Finding your criminal records can involve a quick-and-easy Internet search or cumbersome paperwork and fees. Know that the rules for accessing and requesting records will differ between agencies.
Local, state, and federal laws typically dictate:
But the good news is: When you are the subject of the record, you should be able to view or request access to the record whether it's public or private. You just need to figure out how.
Start online first and only go to government websites. Some private companies give the appearance of being a government website by using similar web addresses and backgrounds. Typically, these websites charge a hefty price for court records that might be outdated and inaccurate. Many government websites provide free or low-cost searches—so, if the website asks for a sizable sum, you might be on a private website. Also, check for disclaimers indicating the website is not maintained by a government agency. If an Internet search doesn't work, you might need to physically visit the agency or court to search for or request the records. Let's review these options.

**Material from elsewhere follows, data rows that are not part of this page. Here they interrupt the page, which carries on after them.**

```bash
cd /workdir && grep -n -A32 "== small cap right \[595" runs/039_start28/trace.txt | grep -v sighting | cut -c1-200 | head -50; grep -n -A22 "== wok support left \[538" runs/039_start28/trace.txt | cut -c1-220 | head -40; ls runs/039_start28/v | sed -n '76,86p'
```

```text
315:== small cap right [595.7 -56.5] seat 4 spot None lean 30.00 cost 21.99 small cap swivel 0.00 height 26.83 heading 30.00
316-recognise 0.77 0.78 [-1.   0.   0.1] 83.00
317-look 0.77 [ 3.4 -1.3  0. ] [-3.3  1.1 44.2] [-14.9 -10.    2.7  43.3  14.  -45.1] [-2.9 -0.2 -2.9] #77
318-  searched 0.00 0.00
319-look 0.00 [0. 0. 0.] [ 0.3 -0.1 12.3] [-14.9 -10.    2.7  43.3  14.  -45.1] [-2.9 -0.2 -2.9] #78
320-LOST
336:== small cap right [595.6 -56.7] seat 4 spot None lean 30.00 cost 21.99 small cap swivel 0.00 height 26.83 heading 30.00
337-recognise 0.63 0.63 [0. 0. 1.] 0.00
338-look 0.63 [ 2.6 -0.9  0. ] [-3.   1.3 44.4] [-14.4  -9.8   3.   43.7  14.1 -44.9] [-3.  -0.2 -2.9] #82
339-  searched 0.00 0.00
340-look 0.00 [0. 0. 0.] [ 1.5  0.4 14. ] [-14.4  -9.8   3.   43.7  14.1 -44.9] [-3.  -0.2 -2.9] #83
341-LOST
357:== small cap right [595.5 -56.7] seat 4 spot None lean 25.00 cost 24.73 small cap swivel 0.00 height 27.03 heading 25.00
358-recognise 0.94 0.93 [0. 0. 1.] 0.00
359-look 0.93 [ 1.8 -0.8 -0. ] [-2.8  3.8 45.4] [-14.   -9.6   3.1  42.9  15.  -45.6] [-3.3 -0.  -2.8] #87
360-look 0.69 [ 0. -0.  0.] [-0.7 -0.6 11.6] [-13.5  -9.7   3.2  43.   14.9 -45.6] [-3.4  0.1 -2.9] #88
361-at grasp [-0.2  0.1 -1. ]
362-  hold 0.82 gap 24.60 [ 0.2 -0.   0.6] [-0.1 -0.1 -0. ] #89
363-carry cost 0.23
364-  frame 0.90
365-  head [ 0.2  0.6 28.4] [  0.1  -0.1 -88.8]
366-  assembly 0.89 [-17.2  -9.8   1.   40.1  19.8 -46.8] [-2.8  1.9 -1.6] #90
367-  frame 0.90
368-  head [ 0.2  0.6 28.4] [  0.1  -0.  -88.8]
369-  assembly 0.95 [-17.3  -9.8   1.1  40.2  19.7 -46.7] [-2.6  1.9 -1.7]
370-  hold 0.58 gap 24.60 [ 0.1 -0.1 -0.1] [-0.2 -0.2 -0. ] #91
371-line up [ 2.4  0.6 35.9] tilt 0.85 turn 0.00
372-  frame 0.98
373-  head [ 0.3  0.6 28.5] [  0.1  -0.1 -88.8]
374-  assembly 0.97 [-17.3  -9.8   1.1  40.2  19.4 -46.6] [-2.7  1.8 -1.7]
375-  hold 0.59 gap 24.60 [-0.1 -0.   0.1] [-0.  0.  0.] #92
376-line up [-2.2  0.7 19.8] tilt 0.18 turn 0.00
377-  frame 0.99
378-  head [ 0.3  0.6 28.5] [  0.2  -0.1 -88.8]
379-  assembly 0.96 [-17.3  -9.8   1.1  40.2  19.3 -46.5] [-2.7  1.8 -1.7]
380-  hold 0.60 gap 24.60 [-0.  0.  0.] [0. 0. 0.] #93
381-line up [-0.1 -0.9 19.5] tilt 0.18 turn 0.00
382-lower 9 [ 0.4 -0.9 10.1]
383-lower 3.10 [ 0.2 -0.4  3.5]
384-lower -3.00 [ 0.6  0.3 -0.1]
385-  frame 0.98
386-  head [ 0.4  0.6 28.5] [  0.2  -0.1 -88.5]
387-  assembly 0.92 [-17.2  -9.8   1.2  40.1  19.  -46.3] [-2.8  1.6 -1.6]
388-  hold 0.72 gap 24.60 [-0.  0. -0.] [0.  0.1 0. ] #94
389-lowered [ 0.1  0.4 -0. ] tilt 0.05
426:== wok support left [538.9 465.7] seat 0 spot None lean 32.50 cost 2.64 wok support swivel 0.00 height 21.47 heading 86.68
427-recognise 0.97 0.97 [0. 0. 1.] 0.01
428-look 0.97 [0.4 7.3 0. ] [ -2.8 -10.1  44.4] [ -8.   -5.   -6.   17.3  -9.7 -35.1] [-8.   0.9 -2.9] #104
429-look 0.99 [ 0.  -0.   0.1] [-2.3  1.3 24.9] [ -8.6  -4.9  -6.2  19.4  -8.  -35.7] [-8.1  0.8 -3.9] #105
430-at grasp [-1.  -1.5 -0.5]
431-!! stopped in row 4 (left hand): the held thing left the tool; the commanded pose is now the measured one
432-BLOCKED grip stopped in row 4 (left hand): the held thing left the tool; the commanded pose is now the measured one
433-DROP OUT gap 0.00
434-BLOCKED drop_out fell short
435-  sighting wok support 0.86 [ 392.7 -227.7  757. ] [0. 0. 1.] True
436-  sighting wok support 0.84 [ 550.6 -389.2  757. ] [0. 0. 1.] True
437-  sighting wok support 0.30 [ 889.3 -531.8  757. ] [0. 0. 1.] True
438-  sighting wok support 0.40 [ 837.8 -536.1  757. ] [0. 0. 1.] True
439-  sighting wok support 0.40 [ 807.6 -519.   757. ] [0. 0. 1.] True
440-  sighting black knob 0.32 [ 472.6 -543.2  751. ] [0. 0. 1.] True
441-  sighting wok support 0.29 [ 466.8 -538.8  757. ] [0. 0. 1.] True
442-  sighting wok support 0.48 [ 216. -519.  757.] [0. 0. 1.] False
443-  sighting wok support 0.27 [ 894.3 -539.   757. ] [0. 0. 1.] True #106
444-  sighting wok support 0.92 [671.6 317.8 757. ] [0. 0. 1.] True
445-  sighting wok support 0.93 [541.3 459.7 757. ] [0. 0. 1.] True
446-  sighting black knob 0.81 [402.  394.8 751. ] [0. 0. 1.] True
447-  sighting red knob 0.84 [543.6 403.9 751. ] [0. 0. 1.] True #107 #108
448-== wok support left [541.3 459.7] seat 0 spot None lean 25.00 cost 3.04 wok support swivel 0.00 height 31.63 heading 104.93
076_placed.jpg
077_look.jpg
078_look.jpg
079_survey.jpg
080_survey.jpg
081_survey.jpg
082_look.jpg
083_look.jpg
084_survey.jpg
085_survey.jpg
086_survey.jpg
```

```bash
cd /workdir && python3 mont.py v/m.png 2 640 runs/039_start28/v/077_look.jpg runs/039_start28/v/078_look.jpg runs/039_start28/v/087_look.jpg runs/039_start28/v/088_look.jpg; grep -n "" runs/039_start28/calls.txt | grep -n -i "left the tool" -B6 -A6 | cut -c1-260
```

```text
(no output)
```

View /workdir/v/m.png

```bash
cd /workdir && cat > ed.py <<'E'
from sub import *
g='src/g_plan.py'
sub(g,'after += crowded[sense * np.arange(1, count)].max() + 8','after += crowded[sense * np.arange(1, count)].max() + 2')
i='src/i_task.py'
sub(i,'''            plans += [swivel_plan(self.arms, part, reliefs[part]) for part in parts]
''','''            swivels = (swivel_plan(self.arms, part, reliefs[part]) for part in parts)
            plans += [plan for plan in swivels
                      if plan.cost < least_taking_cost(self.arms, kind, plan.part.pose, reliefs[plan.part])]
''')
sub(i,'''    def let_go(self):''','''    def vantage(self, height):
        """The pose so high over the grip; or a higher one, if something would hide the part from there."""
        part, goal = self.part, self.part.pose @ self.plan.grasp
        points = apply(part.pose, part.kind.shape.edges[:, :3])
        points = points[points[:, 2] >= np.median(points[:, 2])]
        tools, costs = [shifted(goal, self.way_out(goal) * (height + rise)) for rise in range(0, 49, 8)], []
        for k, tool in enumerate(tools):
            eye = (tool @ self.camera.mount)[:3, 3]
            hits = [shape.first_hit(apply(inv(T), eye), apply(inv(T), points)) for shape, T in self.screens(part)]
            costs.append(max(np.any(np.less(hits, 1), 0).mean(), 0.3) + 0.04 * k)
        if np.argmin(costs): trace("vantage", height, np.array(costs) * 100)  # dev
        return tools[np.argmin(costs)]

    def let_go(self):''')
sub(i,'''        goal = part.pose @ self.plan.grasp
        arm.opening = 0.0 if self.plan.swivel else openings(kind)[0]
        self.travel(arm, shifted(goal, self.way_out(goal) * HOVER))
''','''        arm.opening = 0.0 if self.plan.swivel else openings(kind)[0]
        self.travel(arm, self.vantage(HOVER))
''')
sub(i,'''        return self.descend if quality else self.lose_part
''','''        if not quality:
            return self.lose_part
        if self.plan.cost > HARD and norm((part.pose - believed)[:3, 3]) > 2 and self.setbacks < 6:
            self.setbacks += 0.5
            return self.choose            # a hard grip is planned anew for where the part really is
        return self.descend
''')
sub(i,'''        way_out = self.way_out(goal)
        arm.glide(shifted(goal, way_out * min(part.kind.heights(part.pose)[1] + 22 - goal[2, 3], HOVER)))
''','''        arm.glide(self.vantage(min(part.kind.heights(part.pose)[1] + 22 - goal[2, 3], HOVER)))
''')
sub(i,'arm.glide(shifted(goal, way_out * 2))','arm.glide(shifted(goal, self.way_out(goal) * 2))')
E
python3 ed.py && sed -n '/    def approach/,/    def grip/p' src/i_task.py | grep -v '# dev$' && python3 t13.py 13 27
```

Start with a general keyword search—it might pinpoint which agency holds your records. If you already know which agency created the record (say the Anytown Police Department arrested you), check that agency's website. You can also check the websites of:
Other great resources include websites hosted by state law libraries, state judicial branches, and legal aid organizations. For instance, check out these guides put together by the Illinois Legal Aid Society and the North Carolina Judicial Branch.
If your Internet search doesn't pan out, contact the agency you believe is holding your record and ask about the procedure for requesting access to your files. Some agencies will not release records without a signed form or fingerprint card, which means you might have to go to the agency in person or mail the requested information. In some states, the agency or court might maintain public computer monitors where individuals can search for records for free.
Knowing what's in your criminal history record can be helpful in more ways than one. Criminal records carry numerous consequences that go beyond the criminal justice system. A criminal record you think is long gone (say that DUI from college) might creep up when you least expect or want it to. If you're applying for a loan, job, professional license, security clearance, or even as a volunteer, an organization might ask you to consent to a criminal background check. And that record you thought was in your past is staring right back at you on paper or a screen, along with a rejection or denial letter. Had you known about the record, you might have been able to try to seal or expunge it through a court procedure (more on this below) or explain its existence on your application.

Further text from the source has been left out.